Brigitta:
>>>>>the user "Phantom Duck" has discovered an "extended version" of your Duck Family tree which seems to have some differences from the one we all know very well:
The things some users were wondering about are:
1) The presence of Fethry Duck in the tree (I seem to remeber he always was in the tree, but others don't think so)
2) The presence of Ludwig Von Drake as Matilda's husband (you already said you liked to think they were married, but the thing was never made "official")
3) And most of all, the presence of one "Jamie Hawkins" as HDL's father!
Hello! Glad to see you're still here (and so am I). Francesco Stajano was my houseguest a few weeks ago -- he mentioned you and/or others on this forum are helping with translating some of the interviews he has done with me here during this and previous visits. Thanks for that.
As to your query:
That image is of a new version of my Duck Family Tree that I did for a friend of mine as a gift, and kept a copy of it after I gave the (huge!) piece of original art to him. Lately I thought that, if I made it into one of the prints I take to American comics shows to which I'm invited, maybe some other Duckfans would like it. What you have found somewhere on-line is an image of one of those prints.
As to Fethry Duck, he is a European character... more precisely, he was created by writers/artists in America for the European market back in the 60's when that market was demanding more Duck comics than the collapsing American comics market was producing. His stories have never appeared in America, only in Europe (until Gladstone reprinted a few of them in the 90's). He is a character that I did not grow up with, nor is he a character that Barks created or ever used. Therefore, I originally did not intend to include him in the Duck Family Tree that I created for Egmont back around 1992 which is the only version prior to this new one done for my pal. But Egmont convinced me how well-established Fethry was for European readers and how his absence from any Duck Family Tree would have seemed quite puzzling. So, yes, he was on my 1992 Duck Family Tree.
On the other hand, there was Ludwig Von Drake with whom I *had* grown up as the host of Disney's WONDERFUL WORLD OF COLOR TV series (designed to promote new Disney movies and theme parks and to sell RCA color TV sets in the early 60's), as well as in American comics of the period. LVD was even used ONCE by Unca Carl, so he was "canon" to my Barks-only way of thinking.
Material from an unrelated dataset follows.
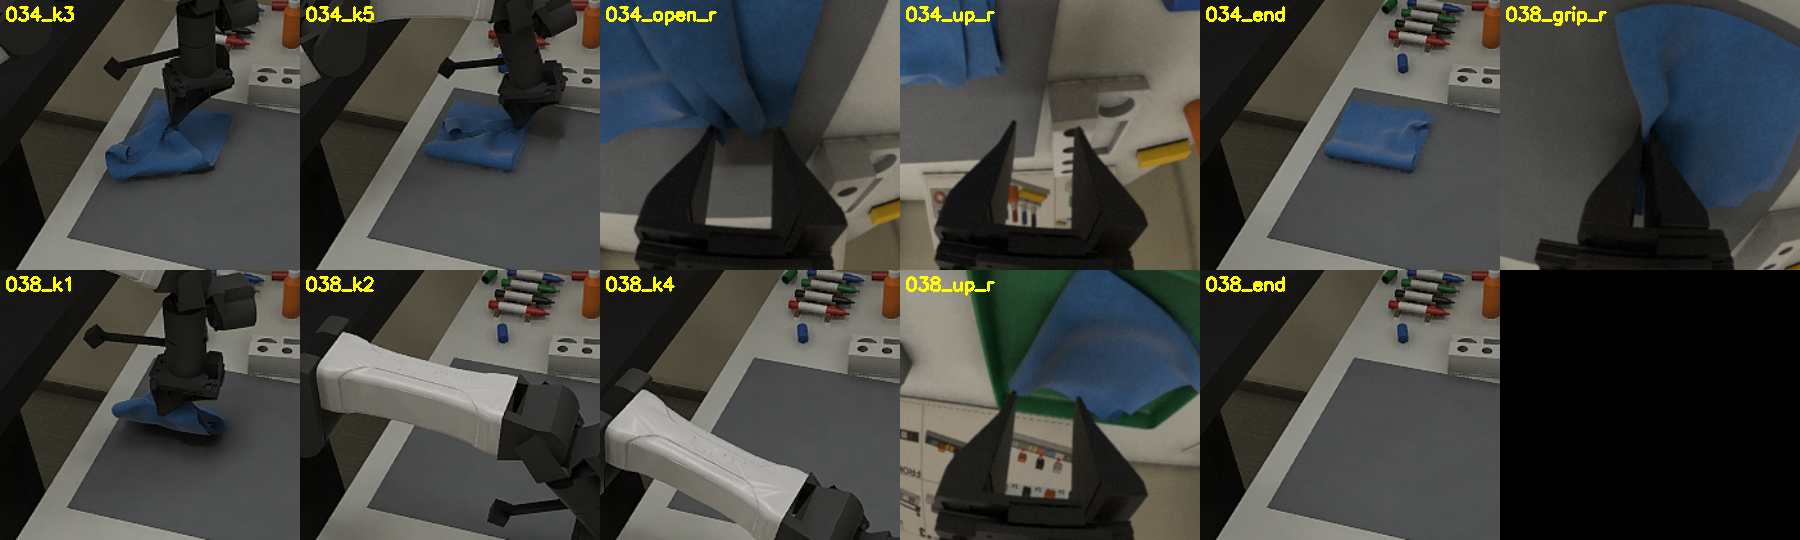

I wanted to include LVD in my 1992 Tree, but Egmont's editors of that period did not like the character (for unknown and probably stupid reasons), had declared him "dead" or "nonexistent", and would not allow me to put him into the Tree.
When I did that new version of the Tree for my pal, the Tree as I actually always intended it, I included LVD in the only position he could occupy and still be Donald's Uncle -- that being as husband to $crooge's sister Matilda. And I left Fethry in the Tree since I was now convinced he deserved his spot in the Barks/Northern Europe Duck "universe", whether created/used by Barks or not.
(Italian Duck fans should not get themselves bent out of shape by the absence from my Tree of the many Italian Duck relatives -- remember, those characters only appear in Italian comics and Scandinavian Italian-reprint digests. They are all TOTALLY UNKNOWN in the USA -- I never even knew they existed until the 90's. They are of a separate "Universe" from the American/Northern-Euro Barks-based Duck Universe. And don't blame me for that -- that's just the way it is.)
As to your third question, the name on the plate below the Nephews' father is the name of the fan to whom I gave that particular print at some recent comics convention. I left that plate blank on the original art since it has never been determined what the Nephews' father's name is. But at conventions I write the name of (male) Duckfans into that space to reveal that fan to be the unknown father of Huey, Dewey and Louie. It makes an interesting conversation piece when framed on the fan's wall at home or office, even though the main conversation in America would more likely be "Donald Duck comics? There are Donald Duck comics?!"